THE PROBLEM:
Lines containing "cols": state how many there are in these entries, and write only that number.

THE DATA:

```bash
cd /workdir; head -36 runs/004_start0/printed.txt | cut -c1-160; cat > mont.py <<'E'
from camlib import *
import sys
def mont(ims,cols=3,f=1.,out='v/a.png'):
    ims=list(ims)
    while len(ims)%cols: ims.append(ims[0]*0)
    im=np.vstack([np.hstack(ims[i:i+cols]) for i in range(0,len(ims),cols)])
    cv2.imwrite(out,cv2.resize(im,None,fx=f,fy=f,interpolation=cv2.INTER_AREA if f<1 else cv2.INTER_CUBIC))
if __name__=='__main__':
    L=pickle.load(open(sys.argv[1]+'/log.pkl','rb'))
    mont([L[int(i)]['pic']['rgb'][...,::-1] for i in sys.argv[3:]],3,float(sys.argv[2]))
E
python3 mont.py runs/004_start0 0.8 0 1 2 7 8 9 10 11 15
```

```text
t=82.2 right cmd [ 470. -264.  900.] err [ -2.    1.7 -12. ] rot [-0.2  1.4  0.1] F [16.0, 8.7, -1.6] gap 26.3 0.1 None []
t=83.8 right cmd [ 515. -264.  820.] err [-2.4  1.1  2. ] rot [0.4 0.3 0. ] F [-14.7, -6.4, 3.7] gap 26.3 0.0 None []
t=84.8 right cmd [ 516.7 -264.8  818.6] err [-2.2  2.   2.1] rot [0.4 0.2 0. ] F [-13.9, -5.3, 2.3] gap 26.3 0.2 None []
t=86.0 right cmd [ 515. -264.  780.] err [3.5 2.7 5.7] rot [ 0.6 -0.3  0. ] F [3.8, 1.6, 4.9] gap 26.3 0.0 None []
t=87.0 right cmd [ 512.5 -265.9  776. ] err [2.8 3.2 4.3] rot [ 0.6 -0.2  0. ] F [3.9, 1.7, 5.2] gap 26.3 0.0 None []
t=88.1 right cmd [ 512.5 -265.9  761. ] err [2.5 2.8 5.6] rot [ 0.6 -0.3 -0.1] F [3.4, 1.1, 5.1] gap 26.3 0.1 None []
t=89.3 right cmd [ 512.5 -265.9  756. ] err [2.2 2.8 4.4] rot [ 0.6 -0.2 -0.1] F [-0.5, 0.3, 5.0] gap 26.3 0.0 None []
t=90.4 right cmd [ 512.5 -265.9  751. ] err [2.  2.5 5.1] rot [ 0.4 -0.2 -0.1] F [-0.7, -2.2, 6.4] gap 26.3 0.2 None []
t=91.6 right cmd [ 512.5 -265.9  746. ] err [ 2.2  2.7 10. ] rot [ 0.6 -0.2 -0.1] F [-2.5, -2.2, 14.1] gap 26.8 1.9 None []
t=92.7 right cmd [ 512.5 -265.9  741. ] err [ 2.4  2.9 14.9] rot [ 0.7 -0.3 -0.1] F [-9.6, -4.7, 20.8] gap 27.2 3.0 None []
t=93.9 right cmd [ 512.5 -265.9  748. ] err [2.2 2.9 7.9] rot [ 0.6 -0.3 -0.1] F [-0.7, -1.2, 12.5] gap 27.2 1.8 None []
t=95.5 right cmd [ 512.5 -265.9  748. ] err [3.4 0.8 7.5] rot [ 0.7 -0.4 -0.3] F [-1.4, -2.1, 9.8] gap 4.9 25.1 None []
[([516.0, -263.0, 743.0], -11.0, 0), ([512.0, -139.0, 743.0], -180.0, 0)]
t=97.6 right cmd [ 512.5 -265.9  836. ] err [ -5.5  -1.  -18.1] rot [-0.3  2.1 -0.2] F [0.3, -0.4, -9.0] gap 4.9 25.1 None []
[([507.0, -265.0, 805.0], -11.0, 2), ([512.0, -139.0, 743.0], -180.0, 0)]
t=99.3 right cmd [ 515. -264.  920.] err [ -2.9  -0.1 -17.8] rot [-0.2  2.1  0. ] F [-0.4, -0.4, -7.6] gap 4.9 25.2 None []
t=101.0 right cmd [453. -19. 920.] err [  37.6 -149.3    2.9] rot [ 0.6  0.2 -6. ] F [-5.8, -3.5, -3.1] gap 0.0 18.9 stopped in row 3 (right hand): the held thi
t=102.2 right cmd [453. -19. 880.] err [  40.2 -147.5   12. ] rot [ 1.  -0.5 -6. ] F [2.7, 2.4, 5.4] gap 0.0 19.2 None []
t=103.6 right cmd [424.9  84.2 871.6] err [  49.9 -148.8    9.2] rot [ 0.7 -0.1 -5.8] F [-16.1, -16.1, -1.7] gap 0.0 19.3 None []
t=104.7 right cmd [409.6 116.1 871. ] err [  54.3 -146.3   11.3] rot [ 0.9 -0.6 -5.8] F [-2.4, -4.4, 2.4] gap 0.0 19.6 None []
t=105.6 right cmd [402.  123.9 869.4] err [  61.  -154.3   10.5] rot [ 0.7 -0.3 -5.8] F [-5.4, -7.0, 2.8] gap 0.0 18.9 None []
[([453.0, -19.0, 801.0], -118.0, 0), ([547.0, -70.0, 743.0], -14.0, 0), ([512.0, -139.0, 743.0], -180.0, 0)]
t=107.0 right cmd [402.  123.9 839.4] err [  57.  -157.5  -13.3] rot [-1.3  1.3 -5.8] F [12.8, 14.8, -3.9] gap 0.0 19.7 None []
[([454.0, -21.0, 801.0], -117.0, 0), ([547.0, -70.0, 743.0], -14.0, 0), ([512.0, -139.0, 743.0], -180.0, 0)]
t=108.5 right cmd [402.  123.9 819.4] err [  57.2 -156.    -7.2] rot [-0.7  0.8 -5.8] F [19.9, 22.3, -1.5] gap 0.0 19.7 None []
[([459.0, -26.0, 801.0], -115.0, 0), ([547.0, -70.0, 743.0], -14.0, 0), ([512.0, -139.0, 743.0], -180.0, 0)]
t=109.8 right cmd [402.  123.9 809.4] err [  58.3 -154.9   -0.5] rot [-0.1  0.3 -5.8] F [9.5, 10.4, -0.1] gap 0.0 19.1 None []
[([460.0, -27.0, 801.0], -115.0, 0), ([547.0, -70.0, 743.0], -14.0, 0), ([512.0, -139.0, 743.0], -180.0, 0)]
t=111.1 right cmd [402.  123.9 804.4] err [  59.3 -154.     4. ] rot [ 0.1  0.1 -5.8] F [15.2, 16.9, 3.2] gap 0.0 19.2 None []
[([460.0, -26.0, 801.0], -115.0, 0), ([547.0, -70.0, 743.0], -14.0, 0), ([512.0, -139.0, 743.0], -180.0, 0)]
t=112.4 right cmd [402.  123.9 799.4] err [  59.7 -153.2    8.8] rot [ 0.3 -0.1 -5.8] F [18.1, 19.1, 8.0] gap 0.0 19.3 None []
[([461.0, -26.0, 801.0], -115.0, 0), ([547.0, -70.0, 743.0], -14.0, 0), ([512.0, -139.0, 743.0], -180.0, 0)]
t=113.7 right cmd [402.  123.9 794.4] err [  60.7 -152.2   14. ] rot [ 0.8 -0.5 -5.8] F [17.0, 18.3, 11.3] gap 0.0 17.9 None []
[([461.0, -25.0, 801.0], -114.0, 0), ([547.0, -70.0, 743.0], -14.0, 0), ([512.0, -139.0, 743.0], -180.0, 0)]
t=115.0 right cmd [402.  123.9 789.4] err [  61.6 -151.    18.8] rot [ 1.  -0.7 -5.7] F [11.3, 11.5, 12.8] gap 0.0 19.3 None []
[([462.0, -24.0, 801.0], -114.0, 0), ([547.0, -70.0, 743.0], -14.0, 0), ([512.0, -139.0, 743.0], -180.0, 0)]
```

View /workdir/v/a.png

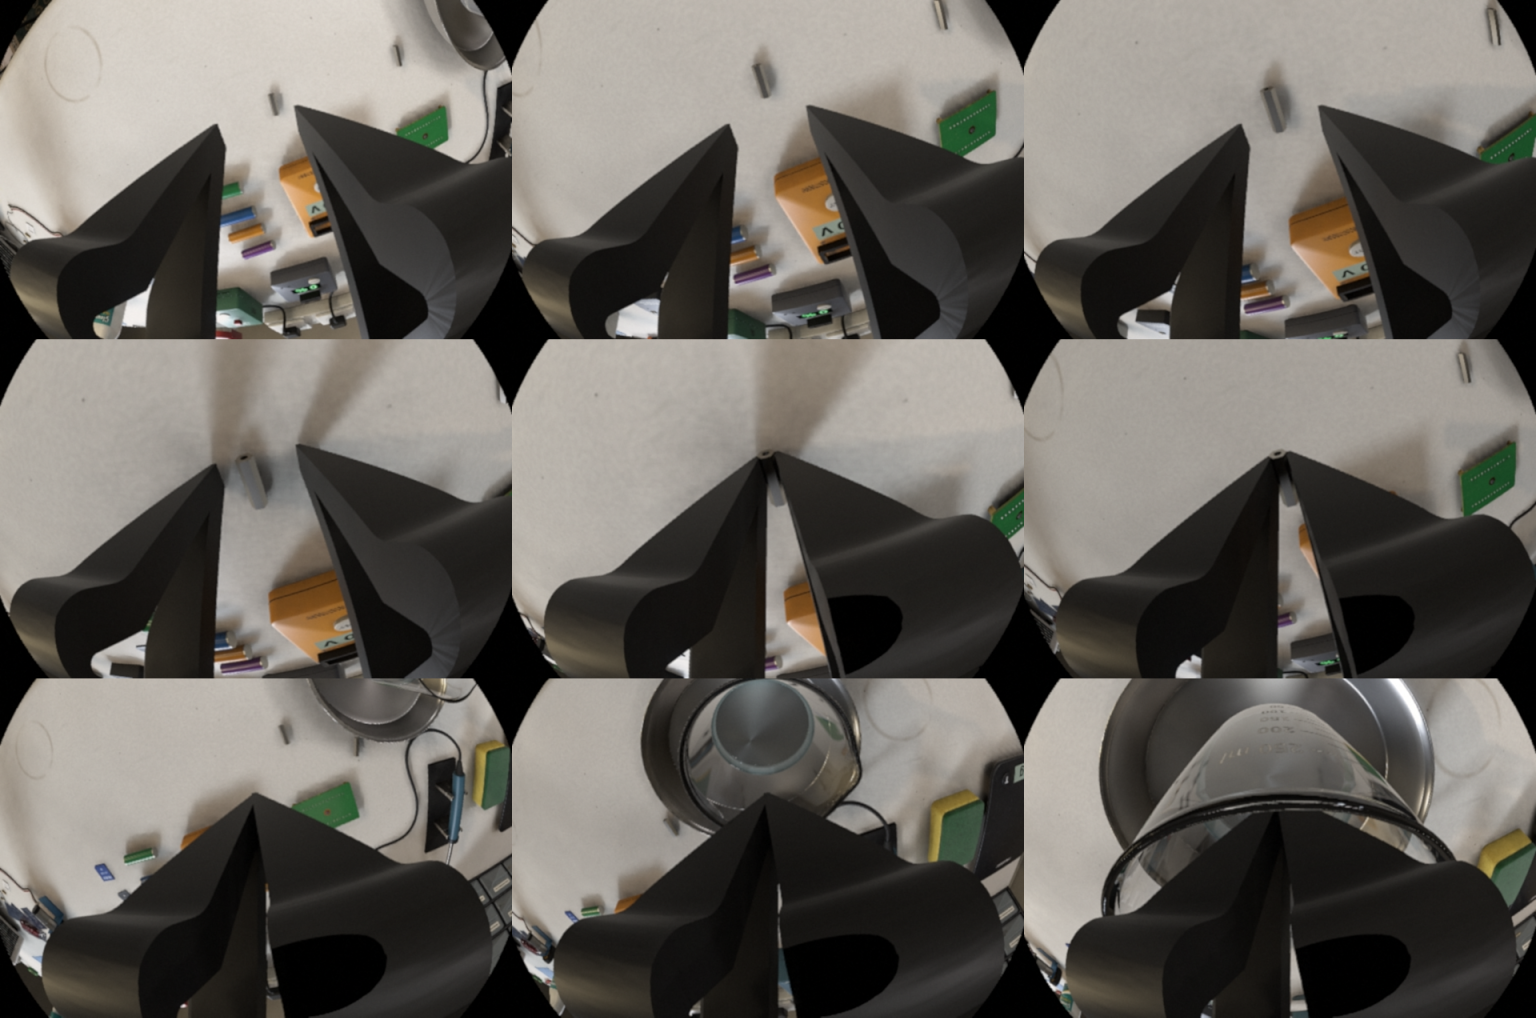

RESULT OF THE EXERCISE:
3